Барон Вревский, адресат, не возражал.
Напротив. «Из событий, – отвечал он, – в самом деле, видно, что возмущение это, хотя и в низших сословиях, имеет, однако, основу не в старом невежестве, но в новых веяниях. Сей странный азиацкий вид нигилизма и сам явление новое, но все ж много предпочтительней дикости в ее старом привычном понимании. Конечно, явный бунт следует подавлять силою, но сам вид умопомешательства дает основу говорить о благом смысле русского труда на здешней ниве». Иными словами, вояки сходились в том, что с «дикостью» края в основном покончено. Аллах свидетель, они ошибались…
Глава XLII. Геополитическая комедия (9)
Даже не знаю, с чего начать, чтобы, не подумайте плохого, хорошо кончить. Наверное, так…
Жил да был один ишан…
Итак, жил себе, поживал в большом кишлаке Минг-тепе ученый человек Мухаммед-Али-хальфа Сабир Суфиев. А проще – ишан Мадали. А если еще проще, дукчи-ишан (ишан-колыбельщик), поскольку изготовление колыбелек (дукчи) кормило лучше, чем маленький участок земли. В юности учился у известных ишанов, отрабатывая учение тяжким трудом, а потом унаследовал звание у одного из учителей. Славился добронравием, своими руками посадил рощицу деревьев, чтобы усталые путники могли отдохнуть, совершил хадж, а когда вернулся, пошли слухи, мол, у Гроба в Медине было ему откровение. Дескать, сказал Всевышний, что судьба ему «быть ишаном 10 лет, а потом объявить джихад, но перед тем завести большие котлы и кормить всех голодных». В ответ же на возражения Мадали, что нет у него на такое ни сил, ни денег, Аллах – так он сам говорил – «обещал ему помочь и подарил золотой ковш».

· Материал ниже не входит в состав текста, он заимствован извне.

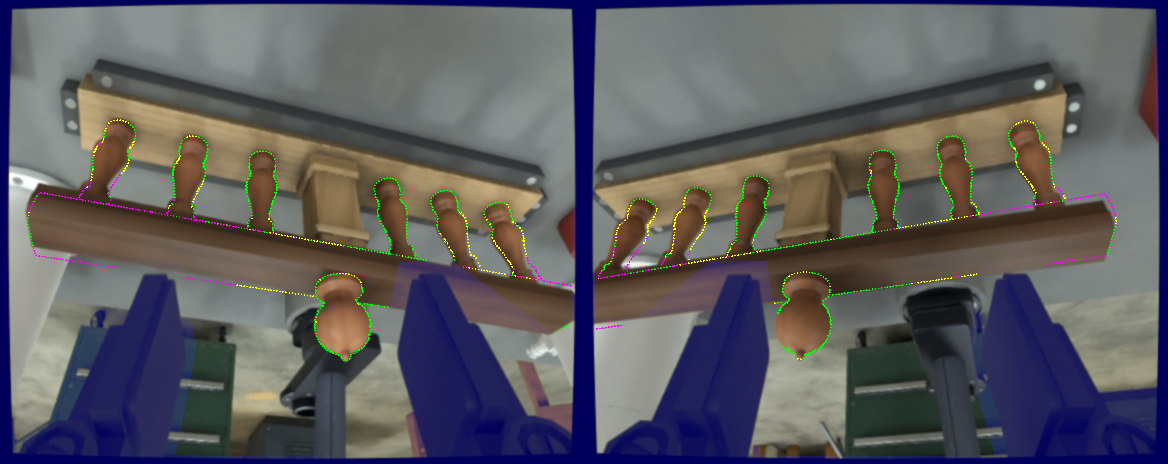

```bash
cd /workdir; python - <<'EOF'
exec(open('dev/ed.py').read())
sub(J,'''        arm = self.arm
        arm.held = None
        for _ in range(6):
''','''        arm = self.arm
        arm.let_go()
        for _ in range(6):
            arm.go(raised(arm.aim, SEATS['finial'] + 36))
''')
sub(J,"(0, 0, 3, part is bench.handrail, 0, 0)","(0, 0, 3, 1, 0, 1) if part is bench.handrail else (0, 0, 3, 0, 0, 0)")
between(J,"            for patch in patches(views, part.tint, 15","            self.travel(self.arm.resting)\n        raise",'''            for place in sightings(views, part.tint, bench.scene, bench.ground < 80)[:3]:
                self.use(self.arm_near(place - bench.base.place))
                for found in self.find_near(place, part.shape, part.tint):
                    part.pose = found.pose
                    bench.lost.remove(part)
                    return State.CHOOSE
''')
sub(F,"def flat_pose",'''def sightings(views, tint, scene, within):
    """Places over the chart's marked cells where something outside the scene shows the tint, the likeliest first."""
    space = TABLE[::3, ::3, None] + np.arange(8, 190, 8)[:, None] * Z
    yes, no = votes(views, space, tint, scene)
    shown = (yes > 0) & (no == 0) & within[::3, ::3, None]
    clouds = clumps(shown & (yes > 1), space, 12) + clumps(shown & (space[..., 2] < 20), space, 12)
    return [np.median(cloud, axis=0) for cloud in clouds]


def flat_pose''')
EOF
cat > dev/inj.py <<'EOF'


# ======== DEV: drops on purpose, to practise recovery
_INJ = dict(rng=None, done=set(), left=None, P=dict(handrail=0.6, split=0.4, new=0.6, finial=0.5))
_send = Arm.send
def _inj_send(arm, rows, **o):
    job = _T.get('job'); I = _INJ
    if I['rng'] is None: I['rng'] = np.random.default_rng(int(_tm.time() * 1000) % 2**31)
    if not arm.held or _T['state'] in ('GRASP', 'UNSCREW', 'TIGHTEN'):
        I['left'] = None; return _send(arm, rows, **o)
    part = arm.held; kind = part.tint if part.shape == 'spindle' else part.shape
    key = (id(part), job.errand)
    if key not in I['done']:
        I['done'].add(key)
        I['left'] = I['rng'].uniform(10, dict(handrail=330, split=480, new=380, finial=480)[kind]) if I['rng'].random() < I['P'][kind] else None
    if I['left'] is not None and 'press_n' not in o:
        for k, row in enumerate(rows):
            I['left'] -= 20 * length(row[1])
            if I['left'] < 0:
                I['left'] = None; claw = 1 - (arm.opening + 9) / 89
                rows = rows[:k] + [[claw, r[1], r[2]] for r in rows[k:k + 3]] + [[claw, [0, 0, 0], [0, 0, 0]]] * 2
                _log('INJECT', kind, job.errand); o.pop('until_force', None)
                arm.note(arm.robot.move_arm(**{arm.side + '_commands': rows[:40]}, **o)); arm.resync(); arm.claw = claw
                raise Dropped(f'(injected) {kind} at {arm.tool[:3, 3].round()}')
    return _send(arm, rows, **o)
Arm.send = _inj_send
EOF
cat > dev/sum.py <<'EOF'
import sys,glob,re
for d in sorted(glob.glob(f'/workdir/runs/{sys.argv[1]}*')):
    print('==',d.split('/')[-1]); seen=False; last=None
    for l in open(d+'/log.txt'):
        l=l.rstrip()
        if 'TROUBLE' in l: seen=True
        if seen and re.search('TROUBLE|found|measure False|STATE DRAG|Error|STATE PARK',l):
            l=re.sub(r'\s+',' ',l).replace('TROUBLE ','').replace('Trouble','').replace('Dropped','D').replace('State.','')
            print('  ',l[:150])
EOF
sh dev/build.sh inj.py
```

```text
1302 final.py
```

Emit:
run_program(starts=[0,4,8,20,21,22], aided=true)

Тут уж ничего не поделаешь: вернувшись домой, начал Мадали не просто ишанить, но кормить народ – сперва в долг, а потом и на пожертвования. Заодно, понятно, творил и чудеса. Всякие. То котлы у него кипели без огня, то амулеты раздавал, превращающие пули в капли воды, – слухи о том со слов «слышавших от тех, кто слышал от тех, кто своими глазами видел видевших воочию», разошлись по Фергане. Вот и стал дукчи-ишан – а в умении влиять на толпу и бешеной энергии отказать ему никак нельзя – авторитетен на всю долину, аж до самого Пишпека. А когда стал, начал понемногу готовить джихад. «Хальфа» (ученики) ему помогали, а многочисленные «раисы» (блюстители) разносили мысли учителя туда-сюда.